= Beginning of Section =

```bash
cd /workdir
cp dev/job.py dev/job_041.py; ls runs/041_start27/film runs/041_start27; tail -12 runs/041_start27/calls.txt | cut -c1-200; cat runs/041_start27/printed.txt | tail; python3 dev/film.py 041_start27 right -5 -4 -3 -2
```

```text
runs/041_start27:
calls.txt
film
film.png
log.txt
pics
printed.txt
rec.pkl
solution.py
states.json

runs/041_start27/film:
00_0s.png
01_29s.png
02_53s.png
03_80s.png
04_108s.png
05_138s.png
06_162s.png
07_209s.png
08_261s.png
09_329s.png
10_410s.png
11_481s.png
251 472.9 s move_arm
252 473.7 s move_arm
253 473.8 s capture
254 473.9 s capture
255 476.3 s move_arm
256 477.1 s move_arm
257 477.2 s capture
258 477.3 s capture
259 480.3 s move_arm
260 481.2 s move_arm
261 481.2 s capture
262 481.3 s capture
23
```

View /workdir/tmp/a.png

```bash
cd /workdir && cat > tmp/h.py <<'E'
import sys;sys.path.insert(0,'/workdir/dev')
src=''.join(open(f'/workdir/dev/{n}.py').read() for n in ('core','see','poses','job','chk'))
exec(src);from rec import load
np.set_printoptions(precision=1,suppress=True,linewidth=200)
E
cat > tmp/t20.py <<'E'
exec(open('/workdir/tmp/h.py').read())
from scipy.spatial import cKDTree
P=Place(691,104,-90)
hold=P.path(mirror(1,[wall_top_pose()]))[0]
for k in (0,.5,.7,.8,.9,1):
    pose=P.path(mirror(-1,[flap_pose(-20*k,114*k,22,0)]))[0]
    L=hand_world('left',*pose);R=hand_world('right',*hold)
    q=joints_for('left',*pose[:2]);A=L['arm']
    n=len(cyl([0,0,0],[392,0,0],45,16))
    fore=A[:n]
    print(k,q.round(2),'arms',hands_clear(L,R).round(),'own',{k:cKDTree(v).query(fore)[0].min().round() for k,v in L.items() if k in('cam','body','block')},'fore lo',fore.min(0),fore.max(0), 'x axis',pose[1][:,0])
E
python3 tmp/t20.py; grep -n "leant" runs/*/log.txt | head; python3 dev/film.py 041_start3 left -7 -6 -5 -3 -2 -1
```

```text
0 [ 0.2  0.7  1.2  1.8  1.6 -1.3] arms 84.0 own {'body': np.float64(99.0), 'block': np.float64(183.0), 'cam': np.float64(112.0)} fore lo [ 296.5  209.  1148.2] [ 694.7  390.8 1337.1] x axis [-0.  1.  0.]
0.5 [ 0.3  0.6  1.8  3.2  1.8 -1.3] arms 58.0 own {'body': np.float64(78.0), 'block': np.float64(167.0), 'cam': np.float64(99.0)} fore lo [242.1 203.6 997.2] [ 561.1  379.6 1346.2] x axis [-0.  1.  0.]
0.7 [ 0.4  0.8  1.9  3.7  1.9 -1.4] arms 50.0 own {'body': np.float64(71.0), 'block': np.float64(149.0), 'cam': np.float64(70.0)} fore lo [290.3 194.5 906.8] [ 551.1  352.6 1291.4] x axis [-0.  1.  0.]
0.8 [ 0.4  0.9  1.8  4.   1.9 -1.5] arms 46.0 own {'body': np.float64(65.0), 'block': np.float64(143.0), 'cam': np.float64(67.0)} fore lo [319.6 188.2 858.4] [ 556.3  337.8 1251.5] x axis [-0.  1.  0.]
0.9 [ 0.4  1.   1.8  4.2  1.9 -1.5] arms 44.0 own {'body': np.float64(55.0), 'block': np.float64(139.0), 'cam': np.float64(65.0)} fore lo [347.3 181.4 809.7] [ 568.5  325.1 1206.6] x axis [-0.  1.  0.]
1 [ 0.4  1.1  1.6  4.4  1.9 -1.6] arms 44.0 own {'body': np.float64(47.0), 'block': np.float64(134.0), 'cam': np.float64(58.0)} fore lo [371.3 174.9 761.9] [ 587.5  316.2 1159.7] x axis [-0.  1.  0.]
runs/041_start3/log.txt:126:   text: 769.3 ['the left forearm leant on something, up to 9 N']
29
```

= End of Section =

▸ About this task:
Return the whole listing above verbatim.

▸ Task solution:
```bash
cd /workdir
cp dev/job.py dev/job_041.py; ls runs/041_start27/film runs/041_start27; tail -12 runs/041_start27/calls.txt | cut -c1-200; cat runs/041_start27/printed.txt | tail; python3 dev/film.py 041_start27 right -5 -4 -3 -2
```

```text
runs/041_start27:
calls.txt
film
film.png
log.txt
pics
printed.txt
rec.pkl
solution.py
states.json

runs/041_start27/film:
00_0s.png
01_29s.png
02_53s.png
03_80s.png
04_108s.png
05_138s.png
06_162s.png
07_209s.png
08_261s.png
09_329s.png
10_410s.png
11_481s.png
251 472.9 s move_arm
252 473.7 s move_arm
253 473.8 s capture
254 473.9 s capture
255 476.3 s move_arm
256 477.1 s move_arm
257 477.2 s capture
258 477.3 s capture
259 480.3 s move_arm
260 481.2 s move_arm
261 481.2 s capture
262 481.3 s capture
23
```

View /workdir/tmp/a.png

```bash
cd /workdir && cat > tmp/h.py <<'E'
import sys;sys.path.insert(0,'/workdir/dev')
src=''.join(open(f'/workdir/dev/{n}.py').read() for n in ('core','see','poses','job','chk'))
exec(src);from rec import load
np.set_printoptions(precision=1,suppress=True,linewidth=200)
E
cat > tmp/t20.py <<'E'
exec(open('/workdir/tmp/h.py').read())
from scipy.spatial import cKDTree
P=Place(691,104,-90)
hold=P.path(mirror(1,[wall_top_pose()]))[0]
for k in (0,.5,.7,.8,.9,1):
    pose=P.path(mirror(-1,[flap_pose(-20*k,114*k,22,0)]))[0]
    L=hand_world('left',*pose);R=hand_world('right',*hold)
    q=joints_for('left',*pose[:2]);A=L['arm']
    n=len(cyl([0,0,0],[392,0,0],45,16))
    fore=A[:n]
    print(k,q.round(2),'arms',hands_clear(L,R).round(),'own',{k:cKDTree(v).query(fore)[0].min().round() for k,v in L.items() if k in('cam','body','block')},'fore lo',fore.min(0),fore.max(0), 'x axis',pose[1][:,0])
E
python3 tmp/t20.py; grep -n "leant" runs/*/log.txt | head; python3 dev/film.py 041_start3 left -7 -6 -5 -3 -2 -1
```

```text
0 [ 0.2  0.7  1.2  1.8  1.6 -1.3] arms 84.0 own {'body': np.float64(99.0), 'block': np.float64(183.0), 'cam': np.float64(112.0)} fore lo [ 296.5  209.  1148.2] [ 694.7  390.8 1337.1] x axis [-0.  1.  0.]
0.5 [ 0.3  0.6  1.8  3.2  1.8 -1.3] arms 58.0 own {'body': np.float64(78.0), 'block': np.float64(167.0), 'cam': np.float64(99.0)} fore lo [242.1 203.6 997.2] [ 561.1  379.6 1346.2] x axis [-0.  1.  0.]
0.7 [ 0.4  0.8  1.9  3.7  1.9 -1.4] arms 50.0 own {'body': np.float64(71.0), 'block': np.float64(149.0), 'cam': np.float64(70.0)} fore lo [290.3 194.5 906.8] [ 551.1  352.6 1291.4] x axis [-0.  1.  0.]
0.8 [ 0.4  0.9  1.8  4.   1.9 -1.5] arms 46.0 own {'body': np.float64(65.0), 'block': np.float64(143.0), 'cam': np.float64(67.0)} fore lo [319.6 188.2 858.4] [ 556.3  337.8 1251.5] x axis [-0.  1.  0.]
0.9 [ 0.4  1.   1.8  4.2  1.9 -1.5] arms 44.0 own {'body': np.float64(55.0), 'block': np.float64(139.0), 'cam': np.float64(65.0)} fore lo [347.3 181.4 809.7] [ 568.5  325.1 1206.6] x axis [-0.  1.  0.]
1 [ 0.4  1.1  1.6  4.4  1.9 -1.6] arms 44.0 own {'body': np.float64(47.0), 'block': np.float64(134.0), 'cam': np.float64(58.0)} fore lo [371.3 174.9 761.9] [ 587.5  316.2 1159.7] x axis [-0.  1.  0.]
runs/041_start3/log.txt:126:   text: 769.3 ['the left forearm leant on something, up to 9 N']
29
```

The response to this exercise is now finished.